Economia, Stato, Anarchia

di Fabio Massimo Nicosia


Economia, stato, anarchia (regole, proprietà e produzione fra dominio e libertà, Elèuthera, 2014) di Guido Candela, è un libro importante per tante ragioni, ma quella su cui vogliamo concentrarci è che l’autore, economista, è un anarchico classico che, contrariamente alla più parte dei suoi “correligionari”, prende sul serio il libertarianism e l’anarco-capitalismo.

Peccato però che lo faccia prevalentemente con la versione “statalista” di Robert Nozick, che è un interlocutore costante del volume, anche se Rothbard non viene affatto ignorato, e David Friedman viene almeno citato (il nostro giudizio positivo è minimamente influenzato dal fatto che l’autore ricordi anche il nostro “Dittatore libertario”!).
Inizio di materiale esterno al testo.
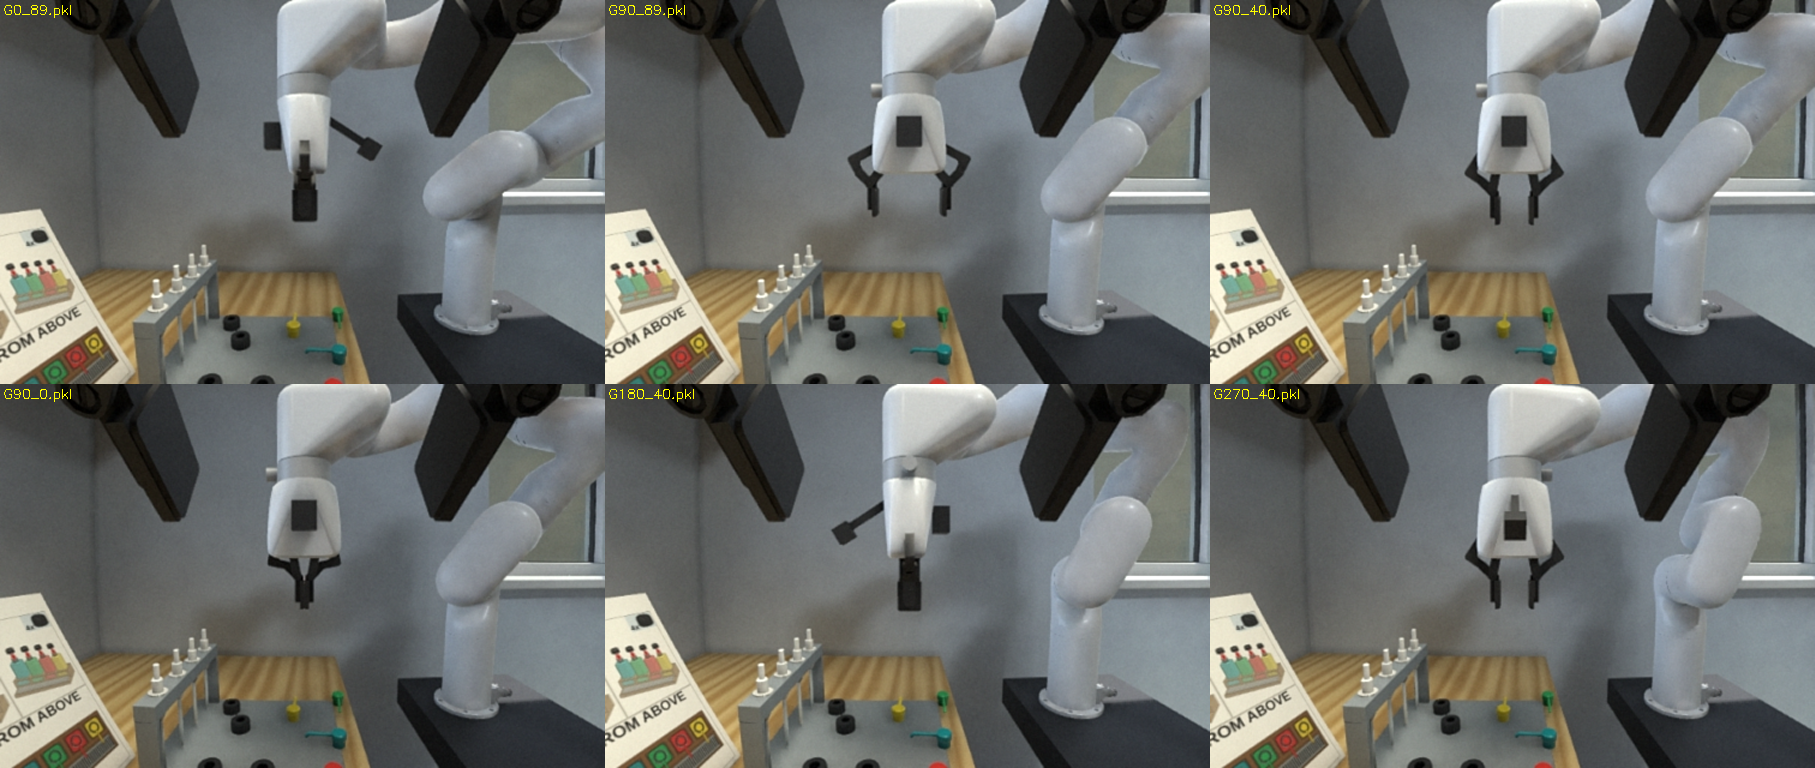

Dato il taglio che vogliamo dare alla nostra recensione, vediamo allora subito che cosa non funziona nella dottrina di Nozick, nei limiti in cui viene presa in considerazione da Candela.
Anzitutto il concetto di “titolo valido”: secondo Nozick, questo sarebbe il fondamento della proprietà legittima, che lo “Stato minimo” dovrebbe tutelare. Rileviamo però che Nozick non fornisce alcuna teoria dei fondamenti legittimi della proprietà, anzi, irride quelli esistenti, compreso quello lockeano del mix terra-lavoro. E allora? Non solo: Nozick, ammette il lockean proviso, quello per cui è legittimo impossessarsi della terra, solo se se ne lascia agli altri altrettanta e altrettanto buona, ma introduce anche il principio di rettificazione, quello cioè per cui i titoli di proprietà invalidi vanno ricondotti a legittimità.

Quanto dire che il suo “Stato minimo” sarebbe uno Stato estremamente intrusivo, quotidianamente tale, se il suo compito è quello di tutelare i soli titoli validi, più intrusivo di quello del suo antagonista Rawls!

Tornando al libro oggetto di recensione, rileviamo che Candela è il primo anarchico classico italiano a confrontarsi con la tematica anarco-capitalista delle agenzie di protezione. Ma anche qui, prende a confronto solo la versione che ne fornisce Nozick, secondo il quale, a seguito di un processo a mano invisibile, dalla concorrenza tra agenzie si formerebbe una “agenzia dominante” (Stato ultraminimo), la quale, in forza dell’indivisibilità del servizio di protezione, potrebbe imporre tributi agli “indipendenti”, e trasmutare così in “Stato minimo”.

Candela sembra ignorare che gli anarco-capitalisti hanno efficacemente replicato a tale ricostruzione. In particolare, Roy Childs ha opposto che quello descritto è tutt’altro che un processo a mano invisibile, e che si tratta semmai di un pugno di ferro, dato che l’agenzia dominante si fa “Stato” con un colpo di mano.

E’ un peccato che Candela non si confronti anche con questa posizione, perché gli anarco-capitalisti forniscono una visione dell’anarchia che, mantenendo il diritto, sia pure affidato ad agenzie in concorrenza, riesce a fare a meno tanto dello Stato, quanto dell’utopia anarchica classica dell’”uomo nuovo”, alla quale Candela pare ancora affezionato.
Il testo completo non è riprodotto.